「リボと言う言葉に騙されないで」リボ払いは利息に利息が付く逆複利。

「リボと言う言葉に騙されないで」リボ払いは利息に利息が付く逆複利。
「リボと言う言葉に騙されないで」リボ払いは利息に利息が付く逆複利。
編集部/元・タジュウ

カードローン金利・リボ返済の恐ろしさ「単利と言っておきながらホントは複利なのでは?」

こんにちは、元・タジュウです! 今回は借金漫画の王様「賭博黙示録カイジ」の名言から

いい加減にしろよ、いい加減その・・・金利って考え捨てろよっ・・・!

私が多重債務者だった頃、上野公園で酔っ払いながら何度このセリフを口走ったことか。上野公園でデートしているカップルは怪しい人が独り言を・・・と思ったことでしょう。

本日は商業銀行や消費者金融のカードローンに付く金利の恐ろしさについてご解説したいと思います。具体的には「リボ払い」と呼ばれるものです。

サマリーから。「複利ではなく単利なので、思ったほど金利は高くありません!」と借りてもらえるように謳っていますが、100%ウソではないものの、かなり怪しいです。この点はこの世の誰も公には指摘していないので、金融で人生が破綻した金融学者の知見がこの記事で光ります(いぶし銀のようなサビ色で、鈍く)。
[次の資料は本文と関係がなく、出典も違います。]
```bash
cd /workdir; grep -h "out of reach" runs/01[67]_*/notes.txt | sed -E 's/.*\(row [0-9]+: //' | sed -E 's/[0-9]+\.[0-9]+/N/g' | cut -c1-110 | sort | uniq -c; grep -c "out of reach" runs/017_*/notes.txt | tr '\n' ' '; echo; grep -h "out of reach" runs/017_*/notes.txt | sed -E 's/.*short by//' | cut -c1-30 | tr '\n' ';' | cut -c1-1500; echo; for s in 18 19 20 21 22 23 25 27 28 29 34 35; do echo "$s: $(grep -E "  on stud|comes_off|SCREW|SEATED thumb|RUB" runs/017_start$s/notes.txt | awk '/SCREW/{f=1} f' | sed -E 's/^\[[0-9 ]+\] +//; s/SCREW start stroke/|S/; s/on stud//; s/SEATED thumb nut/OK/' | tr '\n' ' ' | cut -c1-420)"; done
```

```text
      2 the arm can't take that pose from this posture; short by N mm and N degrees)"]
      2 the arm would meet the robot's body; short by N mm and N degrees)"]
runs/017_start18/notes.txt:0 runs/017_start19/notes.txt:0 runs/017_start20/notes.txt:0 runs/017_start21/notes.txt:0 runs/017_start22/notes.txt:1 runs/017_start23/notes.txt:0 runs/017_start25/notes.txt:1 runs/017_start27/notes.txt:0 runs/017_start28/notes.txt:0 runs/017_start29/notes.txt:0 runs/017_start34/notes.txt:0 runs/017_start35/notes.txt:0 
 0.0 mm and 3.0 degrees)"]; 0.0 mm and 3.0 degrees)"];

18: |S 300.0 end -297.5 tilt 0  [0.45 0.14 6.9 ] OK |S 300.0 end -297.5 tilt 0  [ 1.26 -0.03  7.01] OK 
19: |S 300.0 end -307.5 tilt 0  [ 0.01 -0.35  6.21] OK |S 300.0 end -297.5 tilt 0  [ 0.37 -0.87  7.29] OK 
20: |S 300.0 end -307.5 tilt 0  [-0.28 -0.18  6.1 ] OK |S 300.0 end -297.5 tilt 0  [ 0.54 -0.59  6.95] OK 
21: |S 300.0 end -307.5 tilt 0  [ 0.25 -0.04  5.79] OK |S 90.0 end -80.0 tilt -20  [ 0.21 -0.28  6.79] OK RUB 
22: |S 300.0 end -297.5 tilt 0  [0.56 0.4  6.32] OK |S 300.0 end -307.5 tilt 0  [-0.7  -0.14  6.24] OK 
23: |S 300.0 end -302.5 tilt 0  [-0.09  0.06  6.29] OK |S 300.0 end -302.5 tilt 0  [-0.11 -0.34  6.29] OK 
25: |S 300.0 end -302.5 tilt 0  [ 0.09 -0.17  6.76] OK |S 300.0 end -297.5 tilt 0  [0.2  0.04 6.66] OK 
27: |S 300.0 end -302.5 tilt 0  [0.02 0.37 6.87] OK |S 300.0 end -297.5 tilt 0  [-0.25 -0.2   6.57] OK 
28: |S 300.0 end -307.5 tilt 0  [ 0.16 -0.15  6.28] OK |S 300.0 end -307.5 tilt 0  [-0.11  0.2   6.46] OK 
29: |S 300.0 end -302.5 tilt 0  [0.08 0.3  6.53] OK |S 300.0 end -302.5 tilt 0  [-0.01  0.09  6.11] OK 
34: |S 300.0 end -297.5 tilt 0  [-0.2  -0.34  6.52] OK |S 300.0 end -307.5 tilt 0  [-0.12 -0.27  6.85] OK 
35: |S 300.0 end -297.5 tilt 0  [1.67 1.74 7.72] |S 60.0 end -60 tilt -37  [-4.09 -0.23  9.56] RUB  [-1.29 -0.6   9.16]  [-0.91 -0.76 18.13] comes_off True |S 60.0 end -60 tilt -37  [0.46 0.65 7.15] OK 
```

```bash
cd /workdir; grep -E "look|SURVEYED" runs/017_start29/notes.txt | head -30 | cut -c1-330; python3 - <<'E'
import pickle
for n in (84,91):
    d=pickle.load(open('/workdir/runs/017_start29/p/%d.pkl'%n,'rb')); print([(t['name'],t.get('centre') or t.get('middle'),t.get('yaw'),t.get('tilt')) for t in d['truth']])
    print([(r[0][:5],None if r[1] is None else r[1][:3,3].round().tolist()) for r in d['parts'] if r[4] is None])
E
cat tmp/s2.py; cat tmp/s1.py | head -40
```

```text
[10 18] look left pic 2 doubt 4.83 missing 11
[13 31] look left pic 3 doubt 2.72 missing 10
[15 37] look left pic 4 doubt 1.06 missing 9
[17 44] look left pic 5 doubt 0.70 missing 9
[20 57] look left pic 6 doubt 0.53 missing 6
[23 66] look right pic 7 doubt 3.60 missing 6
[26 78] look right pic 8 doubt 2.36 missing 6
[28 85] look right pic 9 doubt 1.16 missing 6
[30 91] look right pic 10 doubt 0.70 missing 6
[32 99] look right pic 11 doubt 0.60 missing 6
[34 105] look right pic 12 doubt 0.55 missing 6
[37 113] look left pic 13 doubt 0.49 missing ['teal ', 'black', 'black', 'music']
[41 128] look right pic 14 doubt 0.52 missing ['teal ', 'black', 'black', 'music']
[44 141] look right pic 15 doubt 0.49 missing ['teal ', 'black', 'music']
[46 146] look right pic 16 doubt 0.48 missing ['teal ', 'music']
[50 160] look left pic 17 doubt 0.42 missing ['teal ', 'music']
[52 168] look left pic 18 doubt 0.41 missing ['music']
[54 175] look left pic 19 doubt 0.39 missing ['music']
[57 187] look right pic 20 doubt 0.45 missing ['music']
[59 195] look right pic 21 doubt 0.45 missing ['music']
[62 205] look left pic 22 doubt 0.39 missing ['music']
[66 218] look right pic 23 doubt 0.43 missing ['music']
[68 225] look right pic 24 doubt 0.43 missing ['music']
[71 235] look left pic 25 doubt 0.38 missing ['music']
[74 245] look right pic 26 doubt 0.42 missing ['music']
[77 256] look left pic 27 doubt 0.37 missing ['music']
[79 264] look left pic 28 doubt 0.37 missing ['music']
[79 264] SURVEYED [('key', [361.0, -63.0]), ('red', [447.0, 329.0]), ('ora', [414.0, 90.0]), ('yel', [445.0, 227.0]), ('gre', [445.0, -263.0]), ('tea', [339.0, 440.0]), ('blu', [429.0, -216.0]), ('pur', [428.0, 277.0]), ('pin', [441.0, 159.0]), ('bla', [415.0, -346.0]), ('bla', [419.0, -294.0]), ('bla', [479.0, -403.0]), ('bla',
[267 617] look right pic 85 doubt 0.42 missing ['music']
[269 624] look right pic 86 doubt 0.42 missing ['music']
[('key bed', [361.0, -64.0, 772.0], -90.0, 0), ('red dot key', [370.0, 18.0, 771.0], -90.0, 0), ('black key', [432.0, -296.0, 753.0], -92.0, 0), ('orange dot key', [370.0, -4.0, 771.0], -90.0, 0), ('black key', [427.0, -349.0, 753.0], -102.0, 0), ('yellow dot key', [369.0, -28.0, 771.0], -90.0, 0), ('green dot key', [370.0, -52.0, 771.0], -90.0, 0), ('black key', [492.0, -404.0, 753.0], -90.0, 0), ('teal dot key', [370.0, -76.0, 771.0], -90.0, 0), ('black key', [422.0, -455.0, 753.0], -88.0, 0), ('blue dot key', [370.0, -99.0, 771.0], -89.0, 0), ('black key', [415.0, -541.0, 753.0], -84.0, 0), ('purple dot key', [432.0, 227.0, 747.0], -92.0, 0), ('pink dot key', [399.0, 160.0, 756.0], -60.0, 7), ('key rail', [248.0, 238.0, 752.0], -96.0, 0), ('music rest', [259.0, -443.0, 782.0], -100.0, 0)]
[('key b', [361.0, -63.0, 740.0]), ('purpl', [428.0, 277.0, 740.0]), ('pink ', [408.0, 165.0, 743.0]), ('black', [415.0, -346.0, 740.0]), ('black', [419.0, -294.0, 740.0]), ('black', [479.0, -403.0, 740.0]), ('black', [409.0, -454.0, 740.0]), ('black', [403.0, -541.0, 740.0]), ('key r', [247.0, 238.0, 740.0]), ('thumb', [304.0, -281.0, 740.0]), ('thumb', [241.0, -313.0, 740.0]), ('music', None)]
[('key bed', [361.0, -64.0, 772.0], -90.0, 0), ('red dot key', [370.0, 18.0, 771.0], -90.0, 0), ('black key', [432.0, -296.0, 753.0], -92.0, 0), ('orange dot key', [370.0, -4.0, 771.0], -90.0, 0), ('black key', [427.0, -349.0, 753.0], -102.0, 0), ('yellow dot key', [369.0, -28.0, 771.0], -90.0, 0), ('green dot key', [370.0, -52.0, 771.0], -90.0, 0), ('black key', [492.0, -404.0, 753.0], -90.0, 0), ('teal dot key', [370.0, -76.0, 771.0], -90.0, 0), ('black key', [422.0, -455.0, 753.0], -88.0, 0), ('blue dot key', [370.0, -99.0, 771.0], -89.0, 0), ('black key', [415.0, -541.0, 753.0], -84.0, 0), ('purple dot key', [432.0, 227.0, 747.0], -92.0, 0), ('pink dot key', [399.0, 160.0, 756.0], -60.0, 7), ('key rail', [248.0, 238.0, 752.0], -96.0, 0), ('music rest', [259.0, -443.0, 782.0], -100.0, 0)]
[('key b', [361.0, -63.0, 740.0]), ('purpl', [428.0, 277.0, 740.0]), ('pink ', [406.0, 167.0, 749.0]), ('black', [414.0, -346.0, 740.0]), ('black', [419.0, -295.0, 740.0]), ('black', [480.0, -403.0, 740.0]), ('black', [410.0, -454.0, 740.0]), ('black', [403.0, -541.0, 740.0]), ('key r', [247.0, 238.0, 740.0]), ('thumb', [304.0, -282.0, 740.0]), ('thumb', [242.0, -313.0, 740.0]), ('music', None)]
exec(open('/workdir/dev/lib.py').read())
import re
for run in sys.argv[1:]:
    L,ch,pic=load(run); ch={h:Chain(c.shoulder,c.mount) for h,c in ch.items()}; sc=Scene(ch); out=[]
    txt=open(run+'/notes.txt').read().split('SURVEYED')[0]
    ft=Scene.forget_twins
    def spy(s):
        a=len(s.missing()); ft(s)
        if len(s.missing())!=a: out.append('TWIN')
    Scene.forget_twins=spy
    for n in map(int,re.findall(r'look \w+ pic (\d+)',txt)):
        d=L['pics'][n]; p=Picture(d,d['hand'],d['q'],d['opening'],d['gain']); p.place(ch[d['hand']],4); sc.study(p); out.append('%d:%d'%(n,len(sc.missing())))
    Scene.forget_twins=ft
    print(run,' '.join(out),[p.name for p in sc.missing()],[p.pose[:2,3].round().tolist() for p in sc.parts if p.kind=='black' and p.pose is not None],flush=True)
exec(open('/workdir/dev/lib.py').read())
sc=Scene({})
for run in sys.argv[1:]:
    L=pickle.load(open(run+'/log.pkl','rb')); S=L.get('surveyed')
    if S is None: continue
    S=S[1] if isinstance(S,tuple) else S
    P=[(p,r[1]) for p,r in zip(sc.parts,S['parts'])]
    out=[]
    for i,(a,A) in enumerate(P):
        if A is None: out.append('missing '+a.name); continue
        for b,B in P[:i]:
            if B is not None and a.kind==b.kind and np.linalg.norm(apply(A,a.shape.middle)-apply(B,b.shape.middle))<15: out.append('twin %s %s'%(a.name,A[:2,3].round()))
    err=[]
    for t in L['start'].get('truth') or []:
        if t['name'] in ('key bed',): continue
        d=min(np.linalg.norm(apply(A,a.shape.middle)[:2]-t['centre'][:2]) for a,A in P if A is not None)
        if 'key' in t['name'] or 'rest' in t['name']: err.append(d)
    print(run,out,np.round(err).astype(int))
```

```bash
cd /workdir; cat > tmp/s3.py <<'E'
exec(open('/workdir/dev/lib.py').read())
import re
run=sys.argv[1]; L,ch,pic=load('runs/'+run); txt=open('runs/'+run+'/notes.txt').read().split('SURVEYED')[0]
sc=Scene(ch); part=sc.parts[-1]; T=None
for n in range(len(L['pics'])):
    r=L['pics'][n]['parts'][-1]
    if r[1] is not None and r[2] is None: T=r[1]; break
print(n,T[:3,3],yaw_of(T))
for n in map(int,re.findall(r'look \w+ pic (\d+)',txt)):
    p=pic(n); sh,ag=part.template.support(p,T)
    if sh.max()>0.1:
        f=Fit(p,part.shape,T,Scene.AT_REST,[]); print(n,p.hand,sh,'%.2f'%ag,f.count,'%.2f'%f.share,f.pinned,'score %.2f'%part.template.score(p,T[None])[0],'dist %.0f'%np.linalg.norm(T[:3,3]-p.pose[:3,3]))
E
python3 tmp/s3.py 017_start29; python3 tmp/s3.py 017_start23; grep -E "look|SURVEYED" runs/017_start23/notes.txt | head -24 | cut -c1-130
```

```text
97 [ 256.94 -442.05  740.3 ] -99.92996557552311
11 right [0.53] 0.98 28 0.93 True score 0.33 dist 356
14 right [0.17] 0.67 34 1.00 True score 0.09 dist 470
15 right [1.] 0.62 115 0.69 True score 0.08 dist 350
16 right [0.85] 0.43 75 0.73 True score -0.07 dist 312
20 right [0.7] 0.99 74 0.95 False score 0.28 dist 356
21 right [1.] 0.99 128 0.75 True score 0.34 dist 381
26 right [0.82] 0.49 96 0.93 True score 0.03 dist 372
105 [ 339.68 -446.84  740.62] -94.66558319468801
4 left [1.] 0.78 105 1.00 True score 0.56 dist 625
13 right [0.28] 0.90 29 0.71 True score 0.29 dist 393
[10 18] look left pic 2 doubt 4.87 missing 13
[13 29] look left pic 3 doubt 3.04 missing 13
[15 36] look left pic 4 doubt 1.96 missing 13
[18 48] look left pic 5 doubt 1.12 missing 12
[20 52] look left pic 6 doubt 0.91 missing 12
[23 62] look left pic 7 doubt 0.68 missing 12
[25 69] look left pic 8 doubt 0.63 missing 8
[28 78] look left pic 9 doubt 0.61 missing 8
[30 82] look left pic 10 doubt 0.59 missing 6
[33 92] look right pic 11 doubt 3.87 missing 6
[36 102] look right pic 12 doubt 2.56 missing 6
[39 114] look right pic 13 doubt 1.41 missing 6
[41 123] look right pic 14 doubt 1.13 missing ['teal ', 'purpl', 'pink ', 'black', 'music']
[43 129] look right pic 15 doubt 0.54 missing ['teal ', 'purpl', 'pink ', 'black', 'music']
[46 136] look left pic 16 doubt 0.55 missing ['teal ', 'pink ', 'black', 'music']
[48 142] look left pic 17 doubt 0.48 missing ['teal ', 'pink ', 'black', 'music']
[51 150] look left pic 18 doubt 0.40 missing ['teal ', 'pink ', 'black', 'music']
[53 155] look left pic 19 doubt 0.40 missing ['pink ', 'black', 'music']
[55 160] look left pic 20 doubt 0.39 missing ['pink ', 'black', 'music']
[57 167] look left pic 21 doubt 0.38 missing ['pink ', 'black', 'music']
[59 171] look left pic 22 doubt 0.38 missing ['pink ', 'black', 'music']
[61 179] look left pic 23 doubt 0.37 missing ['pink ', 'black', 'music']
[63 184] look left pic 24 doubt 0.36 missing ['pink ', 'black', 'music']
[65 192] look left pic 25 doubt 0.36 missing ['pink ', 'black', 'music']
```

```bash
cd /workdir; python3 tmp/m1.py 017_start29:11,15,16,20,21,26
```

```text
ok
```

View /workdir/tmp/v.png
この記事をお読み頂き、まだカードローンに手を出していない方は簡単には手を出さない、法的債務整理を考えている方は「踏み倒す方も悪いが、自己破産個人再生にそれほど罪悪感を持つ必要はナイ(向こうも、合法だが案外あこぎなことをしている)」と自信を持って頂けると幸いです!

大義名分

イスラムの世界では、「働かずにマネーを貸すだけで利益をゲットしてはならん!」という考え方があり、金利を取ることは禁止されています。カイジの理想がイスラム諸国では既に実現していた?

これは「建前」で、昔はそうだったかも分かりませんが、現代では違います。実際には金利を取っているが、そうではナイと屁理屈をこねる。例を挙げましょう。

ある人が友人に100円貸した。10日後に110円にして返して欲しい(トイチ)。でも金利は取れない。なら、返すのは100円でいい。別の取引で僕は人形屋をやっているので人形を買ってもらいましょう。定価は30円ですが、40円で買って下さい! ちなみにこの貸借と人形の売買は「独立」しております!

建前。理由は何とでも付けられる。

さて、消費者金融に関する法律を一つ

貸金業法: 原則「複利は禁止」とする(当事者間で特に合意があった場合は別)。

だそうです。実際、大手の消費者金融業の大衆向けカードローンは単利ベースでこの決まりをしっかり守っている(合法)。ホントか?

これ実は建前です。実際は複利に「かなり近い」ところがある。この点を以下お示しします。

イスラム社会でも、金利は取っていない! と信じている人も多いでしょう。実は取っていると知ってるがシレッとしている人もかなりいる。消費者金融業界の恐ろしいのは、経営者や従業員のほとんどが単利なのであこぎなことなどしていない! と信じていることです。

単利と複利

この違いをご存じの方は多いと思いますが、念のため。ゴチャゴチャとエクセルの表を張り付けるのは避けます。数式やスプレッドシートを極力避ける金融学者として!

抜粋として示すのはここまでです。